Note that in Theorem 1.2 we are only able to treat the case when the sequence $\{t_{i}\}_{i=0}^{m}$ is nondecreasing. We would like to drop this monotonic condition. Indeed, our method for the upper bound is true for all sequences $\{t_{i}\}_{i=0}^{m}$ . However, when dealing with the lower bound, the sequence $\{c_{n}\}_{n\geq 1}$ we construct (see the proof for details) might not be bounded away from 0 once we drop the monotonic condition, which is important in constructing a suitable subset of $\overline{E}(\{t_{i}\}_{i=0}^{m},\varphi)$ .

2 Preliminaries

In this section, we fix some notations and recall some known results in theory of continued fraction expansions.

For an irrational number $x\in[0,1)$ , recall $a_{n}(x)$ is the $n$ -th partial quotient of $x$ in its continued fraction expansion. The sequences $\{p_{n}(x)\}_{n\geq 1},$ $\{q_{n}(x)\}_{n\geq 1}$ are the numerator and denominator of the $n$ -th convergent of $x$ . It is well-known that $\{p_{n}(x)\}_{n\geq 1}$ and $\{q_{n}(x)\}_{n\geq 1}$ can be obtain by the following recursive relations (see [15]):

\begin{cases}&p_{n}(x)=a_{n}(x)p_{n-1}(x)+p_{n-2}(x),\ \text{for any $n\geq$ 1 };\\ &q_{n}(x)=a_{n}(x)q_{n-1}(x)+q_{n-2}(x),\ \text{for any $n\geq$ 1 },\end{cases}

(2.1)

with the conventions $p_{-1}=1,\ q_{-1}=0,\ p_{0}=0$ and $q_{0}=1$ .

For any $n$ -tuple $(a_{1},\cdots,a_{n})\in\mathbb{N}^{n}$ with $n\geq 1$ , we call

I_{n}(a_{1},\cdots,a_{n})=\big{\{}x\in[0,1)\colon a_{1}(x)=a_{1},\ a_{2}(x)=a_{2},\cdots,a_{n}(x)=a_{n}\big{\}},

a cylinder of order $n$ .

Note that $p_{n}(x)$ and $q_{n}(x)$ are determined by the first $n$ partial quotients of $x$ . So all points in $I_{n}(a_{1},\cdots,a_{n})$ determine the same $p_{n}(x)$ and $q_{n}(x)$ . Hence for simplicity, if there is no confusion, we write $a_{n}$ , $p_{n}$ and $q_{n}$ to denote $a_{n}(x)$ , $p_{n}(x)$ and $q_{n}(x)$ for $x\in I_{n}(a_{1},\cdots,a_{n})$ respectively.
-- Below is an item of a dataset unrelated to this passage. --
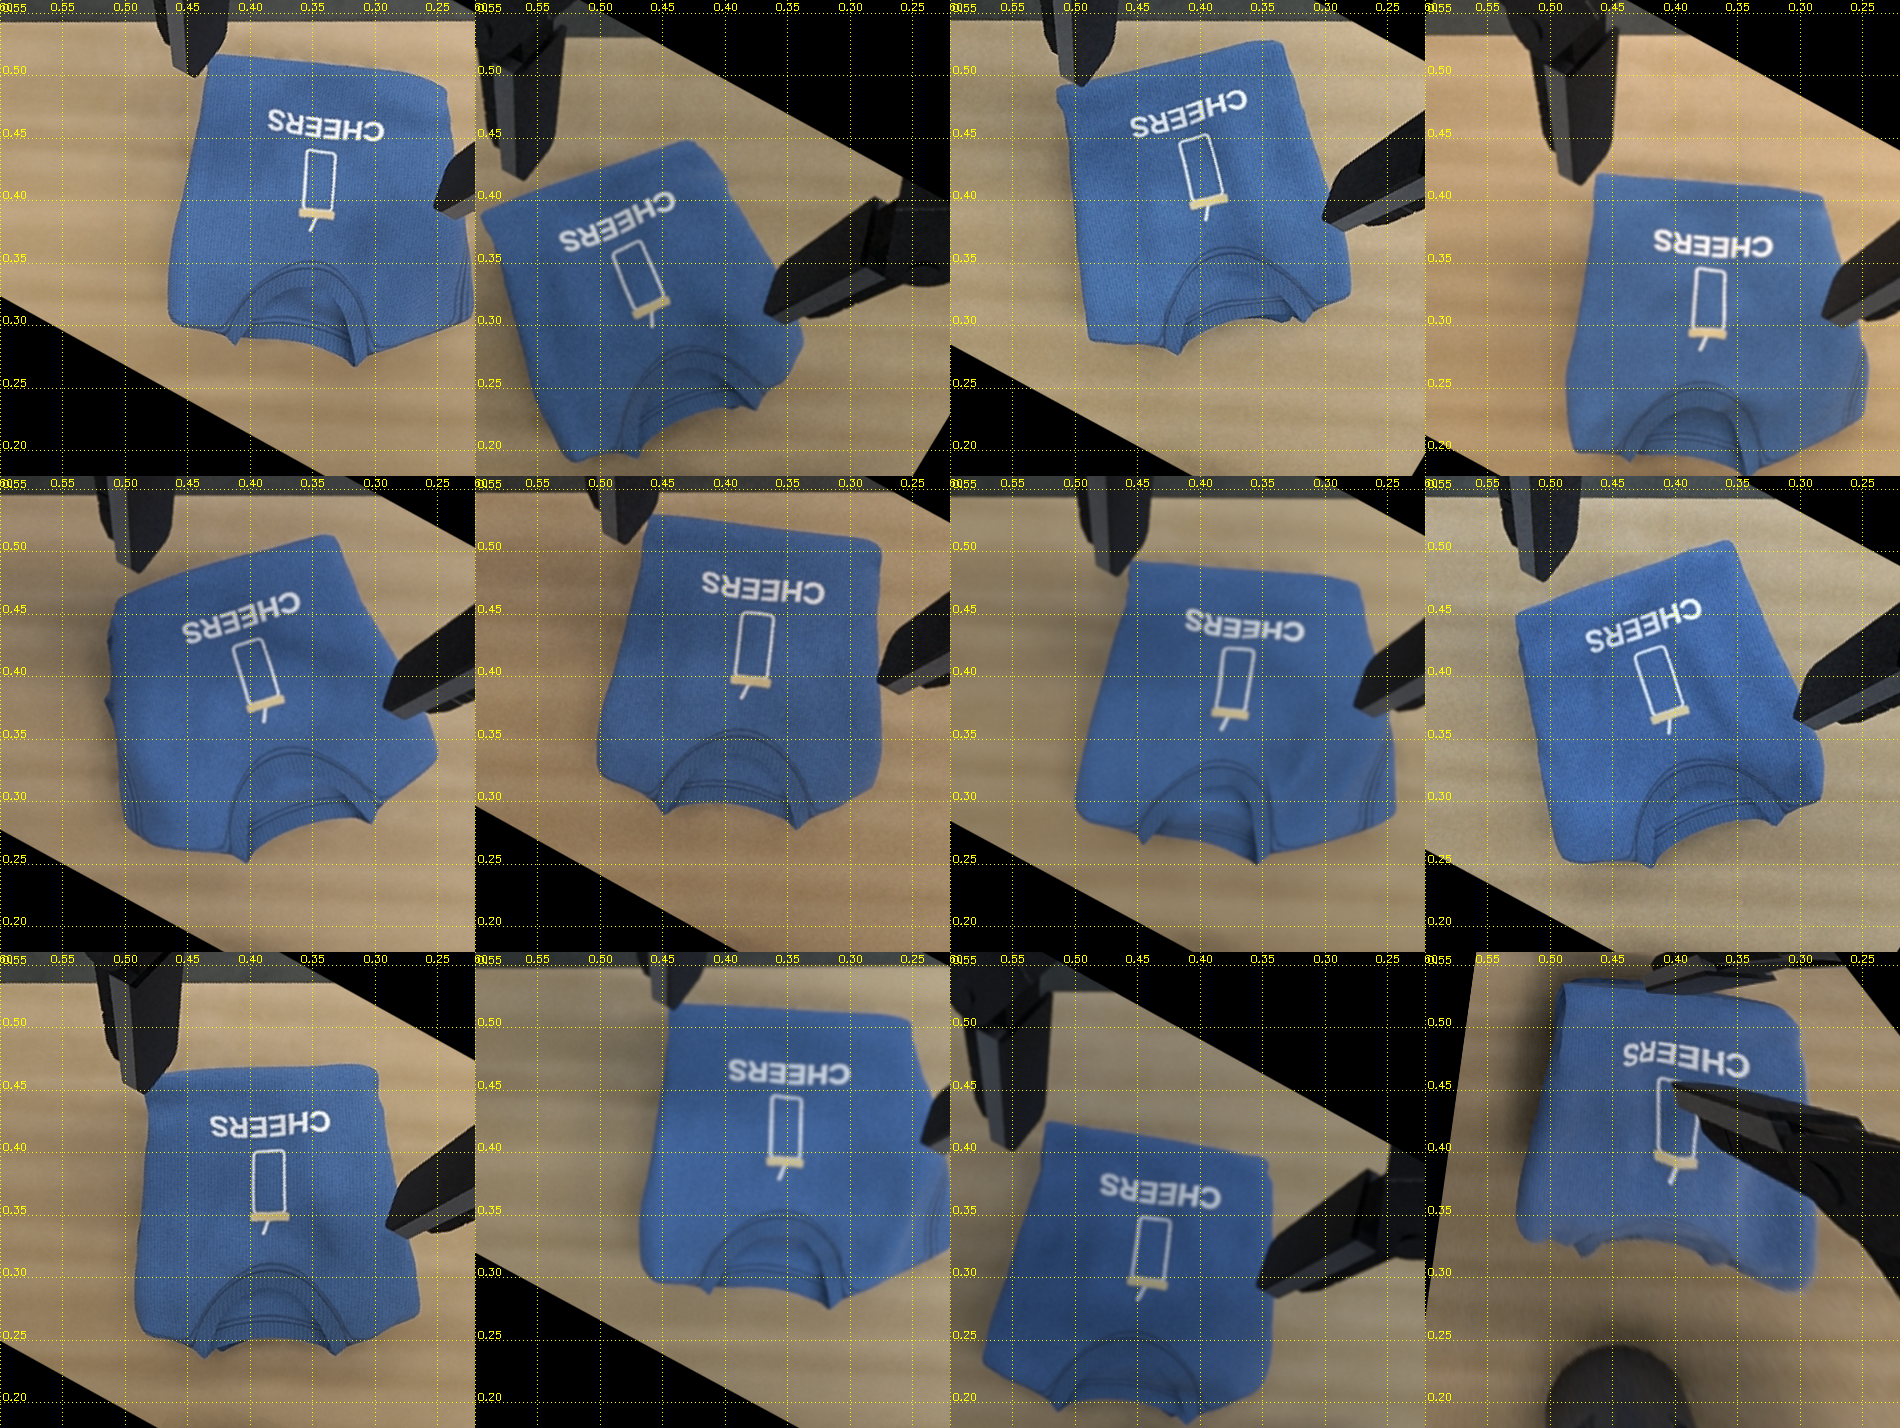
The following lemma is a collection of basic facts on continued fractions which can be found in the book of Khintchine [15].

Lemma 2.1.

For any $(a_{1},\cdots,a_{n})\in\mathbb{N}^{n}$ , let $q_{n}$ and $p_{n}$ be given recursively by (2.1). Then

(1)

I_{n}(a_{1},\cdots,a_{n})=\begin{cases}&\Big{[}\dfrac{p_{n}}{q_{n}},\dfrac{p_{n}+p_{n-1}}{q_{n}+q_{n-1}}\Big{)},\text{ if }n\text{ is even },\\ &\Big{[}\dfrac{p_{n}+p_{n-1}}{q_{n}+q_{n-1}},\dfrac{p_{n}}{q_{n}}\Big{)},\text{ if }n\text{ is odd };\end{cases}

(2) $q_{n}\geq 2^{\frac{n-1}{2}},\ \prod_{k=1}^{n}a_{k}\leq q_{n}\leq 2^{n}\prod_{k=1}^{n}a_{k};$

(3)

\frac{1}{3a_{n+1}q_{n}^{2}}\,<\,\Big{|}x-\frac{p_{n}}{q_{n}}\Big{|}=\frac{1}{q_{n}(q_{n+1}+T^{n+1}(x)q_{n})}<\,\frac{1}{a_{n+1}q_{n}^{2}},

and for any $n\geq 1$ the derivative of $T^{n}$ is given by

(T^{n})^{\prime}(x)=\frac{(-1)^{n}}{(xq_{n-1}-p_{n-1})^{2}}.

The next theorem, known as Legendre’s Theorem, connects 1-dimensional Diophantine approximation with continued fractions.

Theorem 2.1 (Legendre).

Let $\frac{p}{q}$ be an irreducible rational number. Then

\Big{|}x-\frac{p}{q}\Big{|}<\frac{1}{2q^{2}}\Longrightarrow\frac{p}{q}=\frac{p_{n}(x)}{q_{n}(x)},\quad\mathrm{for\ some\ }n\geq 1.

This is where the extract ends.